C-suite executives are particularly wary of the vast amount of unstructured data being used to create machine learning (ML) and deep learning (DL) models. It is easier to collect unstructured data but it is unusable unless it is properly classified, labelled, and cleansed for the AI systems to create and train models.

“As a result, data fed into AI systems may be outdated, not relevant, redundant, limited, or inaccurate. Partial data fed into AI/ML models will only provide a partial view of the enterprise,” Andy Thurai and Joe McKendrick note for HBR.

It is imperative that companies focus on data preparation to create reliable AI models capable of delivering proper results. In order to gain executive confidence, context and reliability is key and use of proper AI tools will allow for creation of reliable AI models.

Avoid data biases

Another concern causing executive hesitancy is ongoing and justifiable concern around AI results leading to discrimination within their organisation or affecting customers. This issue once again highlights the need to cleanse the data from any biases.

If an AI model is trained using biassed data then the resulting model will also be skewed towards biassed recommendations. The AI models and the decisions made by them will only be as good as the non-bias in the data. There are an estimated 175 human biases that need to be addressed through analysis of incoming data for biases and other negative traits.

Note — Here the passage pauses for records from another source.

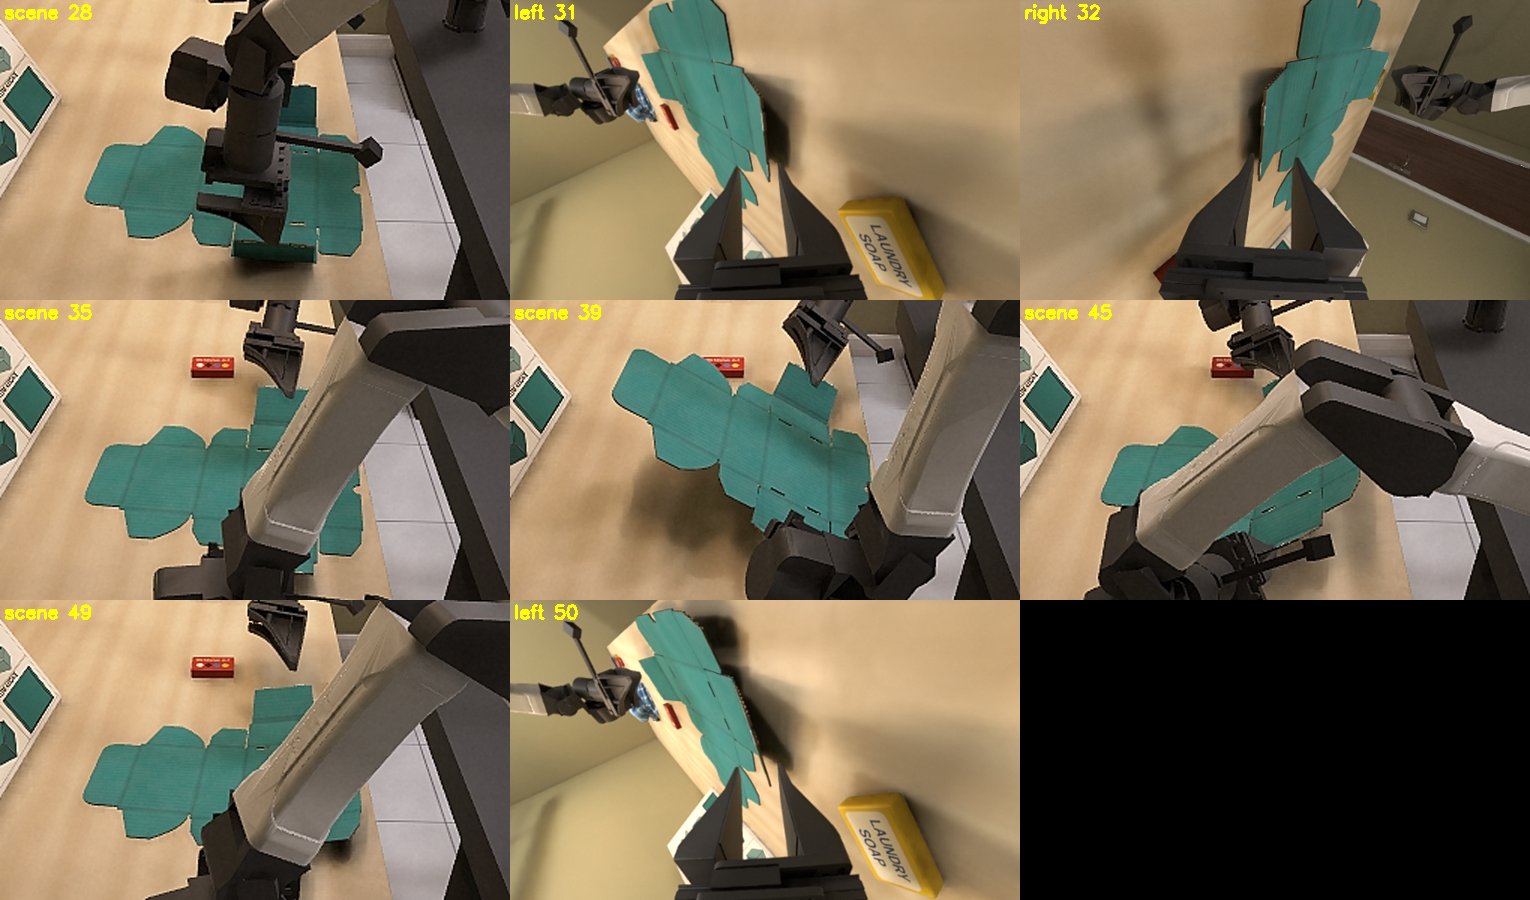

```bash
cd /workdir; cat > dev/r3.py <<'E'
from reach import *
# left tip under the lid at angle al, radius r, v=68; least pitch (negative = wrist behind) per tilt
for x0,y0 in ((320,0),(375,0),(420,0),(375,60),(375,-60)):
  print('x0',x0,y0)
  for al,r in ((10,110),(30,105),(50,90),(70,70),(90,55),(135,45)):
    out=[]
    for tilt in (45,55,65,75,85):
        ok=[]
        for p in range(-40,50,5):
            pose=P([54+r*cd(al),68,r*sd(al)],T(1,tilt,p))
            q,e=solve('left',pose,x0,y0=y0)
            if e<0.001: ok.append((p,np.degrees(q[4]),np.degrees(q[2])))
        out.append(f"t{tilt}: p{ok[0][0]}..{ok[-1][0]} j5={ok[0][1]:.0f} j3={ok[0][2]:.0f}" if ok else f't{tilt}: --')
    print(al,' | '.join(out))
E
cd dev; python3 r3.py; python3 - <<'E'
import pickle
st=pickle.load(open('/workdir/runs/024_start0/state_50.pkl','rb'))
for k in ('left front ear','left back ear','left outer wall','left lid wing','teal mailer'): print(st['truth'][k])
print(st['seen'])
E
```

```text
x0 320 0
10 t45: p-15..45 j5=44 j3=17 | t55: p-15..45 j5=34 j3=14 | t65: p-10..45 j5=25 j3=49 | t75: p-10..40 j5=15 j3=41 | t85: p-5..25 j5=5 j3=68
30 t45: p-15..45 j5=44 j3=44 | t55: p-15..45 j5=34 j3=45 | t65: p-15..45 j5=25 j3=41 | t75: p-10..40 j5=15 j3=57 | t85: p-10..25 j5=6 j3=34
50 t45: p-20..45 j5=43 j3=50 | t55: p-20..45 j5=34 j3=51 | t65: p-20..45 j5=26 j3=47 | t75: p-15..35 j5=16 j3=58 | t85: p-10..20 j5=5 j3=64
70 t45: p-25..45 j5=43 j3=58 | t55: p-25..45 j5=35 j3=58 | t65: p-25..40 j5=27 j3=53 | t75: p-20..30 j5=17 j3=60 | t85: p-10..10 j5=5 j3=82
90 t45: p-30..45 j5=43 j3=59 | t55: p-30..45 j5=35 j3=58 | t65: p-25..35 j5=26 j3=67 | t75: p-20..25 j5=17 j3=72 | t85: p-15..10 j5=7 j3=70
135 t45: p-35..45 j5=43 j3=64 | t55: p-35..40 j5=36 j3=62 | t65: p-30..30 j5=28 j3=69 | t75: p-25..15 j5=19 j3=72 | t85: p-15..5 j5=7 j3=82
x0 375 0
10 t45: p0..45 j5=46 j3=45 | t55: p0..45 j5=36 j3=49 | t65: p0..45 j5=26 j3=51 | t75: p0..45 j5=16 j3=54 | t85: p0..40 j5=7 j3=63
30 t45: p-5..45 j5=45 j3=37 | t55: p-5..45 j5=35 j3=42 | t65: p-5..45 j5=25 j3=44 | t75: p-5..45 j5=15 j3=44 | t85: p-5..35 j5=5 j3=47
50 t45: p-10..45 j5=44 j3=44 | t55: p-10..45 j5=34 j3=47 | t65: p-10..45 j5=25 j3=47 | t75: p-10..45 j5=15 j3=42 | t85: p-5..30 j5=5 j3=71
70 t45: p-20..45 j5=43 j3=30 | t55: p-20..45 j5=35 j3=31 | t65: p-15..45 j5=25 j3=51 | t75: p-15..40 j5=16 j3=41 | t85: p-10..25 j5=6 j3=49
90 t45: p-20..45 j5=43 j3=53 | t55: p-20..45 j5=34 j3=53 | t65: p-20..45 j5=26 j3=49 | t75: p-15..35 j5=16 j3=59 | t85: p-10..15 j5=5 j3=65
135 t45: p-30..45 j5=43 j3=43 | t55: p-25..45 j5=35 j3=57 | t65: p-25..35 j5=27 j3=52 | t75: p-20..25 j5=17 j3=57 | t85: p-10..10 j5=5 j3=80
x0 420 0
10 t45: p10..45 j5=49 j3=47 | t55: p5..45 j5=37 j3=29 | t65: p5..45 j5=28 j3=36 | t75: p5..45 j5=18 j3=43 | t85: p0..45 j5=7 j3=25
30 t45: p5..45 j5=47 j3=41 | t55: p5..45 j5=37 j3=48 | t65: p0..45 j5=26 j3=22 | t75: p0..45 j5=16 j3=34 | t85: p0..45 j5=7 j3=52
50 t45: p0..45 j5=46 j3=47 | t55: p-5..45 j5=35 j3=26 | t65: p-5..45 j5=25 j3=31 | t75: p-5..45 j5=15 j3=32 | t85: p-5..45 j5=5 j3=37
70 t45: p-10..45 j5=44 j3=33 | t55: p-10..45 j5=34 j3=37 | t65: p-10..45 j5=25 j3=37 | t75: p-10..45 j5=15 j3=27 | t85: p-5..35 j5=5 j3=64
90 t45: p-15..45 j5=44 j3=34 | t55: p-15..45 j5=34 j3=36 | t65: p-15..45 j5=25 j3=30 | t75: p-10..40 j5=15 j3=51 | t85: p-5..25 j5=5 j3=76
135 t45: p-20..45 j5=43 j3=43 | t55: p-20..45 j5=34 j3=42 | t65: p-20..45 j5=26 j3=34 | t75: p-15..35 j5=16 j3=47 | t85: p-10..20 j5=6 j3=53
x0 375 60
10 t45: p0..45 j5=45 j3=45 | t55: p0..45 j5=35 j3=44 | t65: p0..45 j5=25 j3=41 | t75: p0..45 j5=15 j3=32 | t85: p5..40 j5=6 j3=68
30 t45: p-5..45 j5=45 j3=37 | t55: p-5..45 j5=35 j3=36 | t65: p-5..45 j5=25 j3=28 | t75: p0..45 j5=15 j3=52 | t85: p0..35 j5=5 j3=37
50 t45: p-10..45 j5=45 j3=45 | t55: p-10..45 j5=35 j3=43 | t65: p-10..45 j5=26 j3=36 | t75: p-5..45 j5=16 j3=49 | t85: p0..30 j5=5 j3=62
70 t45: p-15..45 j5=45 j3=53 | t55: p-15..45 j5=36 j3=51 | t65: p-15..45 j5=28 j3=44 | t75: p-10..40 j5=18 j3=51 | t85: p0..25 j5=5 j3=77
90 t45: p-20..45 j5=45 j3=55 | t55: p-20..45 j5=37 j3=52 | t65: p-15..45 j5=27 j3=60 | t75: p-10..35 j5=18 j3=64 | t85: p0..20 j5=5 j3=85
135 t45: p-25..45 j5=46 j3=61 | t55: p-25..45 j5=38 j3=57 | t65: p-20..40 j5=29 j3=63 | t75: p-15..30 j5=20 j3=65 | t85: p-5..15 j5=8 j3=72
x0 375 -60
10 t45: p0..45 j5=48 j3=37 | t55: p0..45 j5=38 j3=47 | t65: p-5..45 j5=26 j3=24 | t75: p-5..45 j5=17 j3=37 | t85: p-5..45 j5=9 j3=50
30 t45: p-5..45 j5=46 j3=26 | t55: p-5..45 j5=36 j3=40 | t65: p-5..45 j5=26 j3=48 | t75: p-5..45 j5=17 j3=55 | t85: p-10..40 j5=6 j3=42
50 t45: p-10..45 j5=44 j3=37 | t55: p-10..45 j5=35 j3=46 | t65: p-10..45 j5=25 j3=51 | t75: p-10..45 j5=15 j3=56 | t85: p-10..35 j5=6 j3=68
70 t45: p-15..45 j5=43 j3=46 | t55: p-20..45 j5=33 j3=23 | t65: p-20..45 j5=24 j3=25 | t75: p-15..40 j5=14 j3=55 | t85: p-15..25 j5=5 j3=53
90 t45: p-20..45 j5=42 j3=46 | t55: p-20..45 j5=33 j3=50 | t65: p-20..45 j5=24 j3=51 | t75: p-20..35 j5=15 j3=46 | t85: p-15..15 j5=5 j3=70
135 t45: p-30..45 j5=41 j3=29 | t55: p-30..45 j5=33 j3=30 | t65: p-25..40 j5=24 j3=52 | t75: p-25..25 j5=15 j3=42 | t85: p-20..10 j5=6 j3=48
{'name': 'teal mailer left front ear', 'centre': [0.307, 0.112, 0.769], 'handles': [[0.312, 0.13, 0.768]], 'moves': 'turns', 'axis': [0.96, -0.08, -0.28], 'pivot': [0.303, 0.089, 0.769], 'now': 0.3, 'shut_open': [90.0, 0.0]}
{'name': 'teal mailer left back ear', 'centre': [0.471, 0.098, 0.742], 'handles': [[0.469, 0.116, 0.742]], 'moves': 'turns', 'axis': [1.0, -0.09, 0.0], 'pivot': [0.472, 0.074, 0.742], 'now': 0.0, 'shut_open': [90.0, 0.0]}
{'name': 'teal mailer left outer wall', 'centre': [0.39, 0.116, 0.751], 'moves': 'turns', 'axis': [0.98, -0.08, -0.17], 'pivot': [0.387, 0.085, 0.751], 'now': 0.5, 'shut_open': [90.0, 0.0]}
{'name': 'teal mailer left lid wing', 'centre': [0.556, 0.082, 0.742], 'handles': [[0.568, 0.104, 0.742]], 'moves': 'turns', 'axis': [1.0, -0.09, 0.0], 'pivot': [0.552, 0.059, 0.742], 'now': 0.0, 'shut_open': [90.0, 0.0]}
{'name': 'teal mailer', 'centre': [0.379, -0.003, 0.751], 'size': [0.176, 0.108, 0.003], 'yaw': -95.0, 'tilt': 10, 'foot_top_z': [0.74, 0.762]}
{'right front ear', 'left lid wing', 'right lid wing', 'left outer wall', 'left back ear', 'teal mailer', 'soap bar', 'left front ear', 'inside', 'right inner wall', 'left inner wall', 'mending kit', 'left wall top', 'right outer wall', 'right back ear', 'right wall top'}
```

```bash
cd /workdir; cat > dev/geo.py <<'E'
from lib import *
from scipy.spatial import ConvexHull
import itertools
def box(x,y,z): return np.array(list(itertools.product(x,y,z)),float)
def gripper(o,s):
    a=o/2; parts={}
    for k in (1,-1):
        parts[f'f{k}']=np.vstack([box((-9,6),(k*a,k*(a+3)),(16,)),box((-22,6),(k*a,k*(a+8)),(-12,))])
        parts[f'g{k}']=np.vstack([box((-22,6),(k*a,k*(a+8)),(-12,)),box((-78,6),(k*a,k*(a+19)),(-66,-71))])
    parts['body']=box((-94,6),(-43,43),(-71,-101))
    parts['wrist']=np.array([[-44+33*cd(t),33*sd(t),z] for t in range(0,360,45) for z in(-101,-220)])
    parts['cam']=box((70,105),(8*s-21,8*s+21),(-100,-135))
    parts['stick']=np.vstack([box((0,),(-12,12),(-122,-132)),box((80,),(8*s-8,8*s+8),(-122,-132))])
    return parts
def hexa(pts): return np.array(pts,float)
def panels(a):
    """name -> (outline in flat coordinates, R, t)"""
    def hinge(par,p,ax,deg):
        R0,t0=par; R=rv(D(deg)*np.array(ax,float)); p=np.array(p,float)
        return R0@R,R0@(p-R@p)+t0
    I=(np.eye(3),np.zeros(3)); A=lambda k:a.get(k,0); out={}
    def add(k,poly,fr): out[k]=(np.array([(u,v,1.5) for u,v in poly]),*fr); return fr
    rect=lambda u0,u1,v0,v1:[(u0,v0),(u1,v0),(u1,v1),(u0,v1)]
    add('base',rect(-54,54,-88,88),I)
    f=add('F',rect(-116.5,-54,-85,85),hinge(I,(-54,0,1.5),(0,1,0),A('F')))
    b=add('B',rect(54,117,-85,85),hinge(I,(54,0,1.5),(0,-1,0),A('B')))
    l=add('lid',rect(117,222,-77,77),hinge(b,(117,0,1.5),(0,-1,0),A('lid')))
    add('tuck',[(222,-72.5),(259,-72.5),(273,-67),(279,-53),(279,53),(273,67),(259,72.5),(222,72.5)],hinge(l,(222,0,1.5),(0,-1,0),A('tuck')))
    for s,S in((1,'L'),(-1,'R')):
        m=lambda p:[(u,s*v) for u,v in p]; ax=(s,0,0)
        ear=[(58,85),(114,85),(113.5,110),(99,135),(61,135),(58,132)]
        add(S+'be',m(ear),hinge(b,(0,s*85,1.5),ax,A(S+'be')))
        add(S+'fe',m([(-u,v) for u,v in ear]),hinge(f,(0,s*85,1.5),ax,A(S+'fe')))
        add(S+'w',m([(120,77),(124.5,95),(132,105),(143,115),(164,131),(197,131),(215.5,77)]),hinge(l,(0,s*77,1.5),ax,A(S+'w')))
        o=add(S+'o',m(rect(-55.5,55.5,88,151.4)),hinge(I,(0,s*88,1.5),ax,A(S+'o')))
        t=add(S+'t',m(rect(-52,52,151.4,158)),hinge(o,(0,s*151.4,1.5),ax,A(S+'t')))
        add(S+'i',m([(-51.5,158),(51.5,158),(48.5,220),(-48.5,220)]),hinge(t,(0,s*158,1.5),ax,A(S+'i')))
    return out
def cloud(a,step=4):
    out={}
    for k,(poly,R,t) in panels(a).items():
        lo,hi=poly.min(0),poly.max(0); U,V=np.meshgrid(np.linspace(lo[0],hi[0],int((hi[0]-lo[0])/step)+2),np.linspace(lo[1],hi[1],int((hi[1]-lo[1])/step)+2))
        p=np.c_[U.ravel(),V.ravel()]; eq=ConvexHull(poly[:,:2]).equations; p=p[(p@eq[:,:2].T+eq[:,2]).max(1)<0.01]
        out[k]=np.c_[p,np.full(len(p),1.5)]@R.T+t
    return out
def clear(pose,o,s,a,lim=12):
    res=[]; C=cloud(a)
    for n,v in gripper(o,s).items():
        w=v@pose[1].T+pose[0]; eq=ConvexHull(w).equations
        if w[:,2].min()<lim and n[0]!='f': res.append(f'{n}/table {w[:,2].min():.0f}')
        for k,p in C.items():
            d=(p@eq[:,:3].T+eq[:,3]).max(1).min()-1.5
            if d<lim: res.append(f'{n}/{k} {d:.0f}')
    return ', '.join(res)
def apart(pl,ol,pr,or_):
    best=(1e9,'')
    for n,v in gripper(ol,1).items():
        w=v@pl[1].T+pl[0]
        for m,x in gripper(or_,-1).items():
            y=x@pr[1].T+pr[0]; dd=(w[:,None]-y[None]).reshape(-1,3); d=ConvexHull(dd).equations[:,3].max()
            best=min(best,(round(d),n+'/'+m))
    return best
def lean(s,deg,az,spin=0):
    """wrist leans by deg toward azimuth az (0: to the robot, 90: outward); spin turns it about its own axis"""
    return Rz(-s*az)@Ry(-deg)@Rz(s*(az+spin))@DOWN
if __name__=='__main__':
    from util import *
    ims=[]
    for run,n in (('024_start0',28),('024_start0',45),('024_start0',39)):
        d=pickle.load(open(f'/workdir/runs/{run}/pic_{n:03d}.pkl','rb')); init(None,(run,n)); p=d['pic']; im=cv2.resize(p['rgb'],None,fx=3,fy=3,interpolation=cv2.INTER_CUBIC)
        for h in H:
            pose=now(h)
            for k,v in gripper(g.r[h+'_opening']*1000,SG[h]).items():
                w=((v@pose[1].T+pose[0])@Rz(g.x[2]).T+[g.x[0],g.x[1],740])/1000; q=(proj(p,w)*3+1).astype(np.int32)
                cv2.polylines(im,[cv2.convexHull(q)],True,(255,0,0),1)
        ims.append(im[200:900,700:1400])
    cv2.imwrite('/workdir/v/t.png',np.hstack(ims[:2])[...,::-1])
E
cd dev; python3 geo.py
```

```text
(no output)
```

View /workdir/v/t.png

The data used in higher-level decision-making need to be thoroughly vetted to assure executives that it is “proven, authoritative, authenticated, and from reliable sources.”

AI that supports ethical and moral decision-making

Businesses are under pressure to prove that they are operating morally and ethically. AI-assisted decisions need to reflect these ethical and moral values as well. For executives, this is important because they want to appear as a company with ethical and moral values and operate with integrity.

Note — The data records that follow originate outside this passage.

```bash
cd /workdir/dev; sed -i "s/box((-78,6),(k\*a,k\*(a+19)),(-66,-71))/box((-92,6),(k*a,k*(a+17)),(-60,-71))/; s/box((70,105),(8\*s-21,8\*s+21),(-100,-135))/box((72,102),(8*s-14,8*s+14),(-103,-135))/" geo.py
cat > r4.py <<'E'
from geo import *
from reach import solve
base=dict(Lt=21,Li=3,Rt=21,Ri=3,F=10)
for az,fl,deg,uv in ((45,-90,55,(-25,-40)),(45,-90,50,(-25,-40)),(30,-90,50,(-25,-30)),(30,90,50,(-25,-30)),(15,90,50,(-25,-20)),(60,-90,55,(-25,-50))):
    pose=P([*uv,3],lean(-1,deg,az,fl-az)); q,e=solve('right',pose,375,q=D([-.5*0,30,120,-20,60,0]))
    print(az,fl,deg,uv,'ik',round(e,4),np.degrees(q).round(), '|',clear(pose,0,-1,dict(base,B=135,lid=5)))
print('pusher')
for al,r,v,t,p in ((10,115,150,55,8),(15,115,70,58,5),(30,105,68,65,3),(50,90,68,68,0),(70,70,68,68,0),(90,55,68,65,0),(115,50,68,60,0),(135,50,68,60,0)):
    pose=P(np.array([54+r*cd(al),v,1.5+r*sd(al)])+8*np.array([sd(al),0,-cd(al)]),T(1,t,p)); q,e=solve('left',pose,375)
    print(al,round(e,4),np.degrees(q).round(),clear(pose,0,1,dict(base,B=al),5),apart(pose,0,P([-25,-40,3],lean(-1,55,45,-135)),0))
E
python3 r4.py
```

The need to ensure that AI provides decisions that are ethical and moral also has legal liabilities. Wrong decisions made by AI-assisted models can be challenged in courts and will only draw further scrutiny.

The European Commission has introduced the AI Liability Directive that allows those affected by AI models to seek compensation through a well-defined legal framework. One of the ways that executives can overcome their hesitancy and maintain ethical and moral values is by ensuring that human values are applied to their AI systems.

Explainable AI

The most critical aspect to eliminating executive hesitancy would be creating AI models that are explainable. Explainable AI remains a major challenge and most AI decisions don’t have explainability built into it.

“When a decision is made and an action is taken that risks millions of dollars for an enterprise, or it involves people’s lives/jobs, saying AI made this decision so we are acting on it is not good enough,” the authors write.

The results produced by AI and actions taken based on the AI model cannot be opaque. There is a need for AI systems to be developed in such a way that the data used to train the model is easily explainable. A third-party governance framework built into higher-level decision-making will elevate the confidence in such AI models.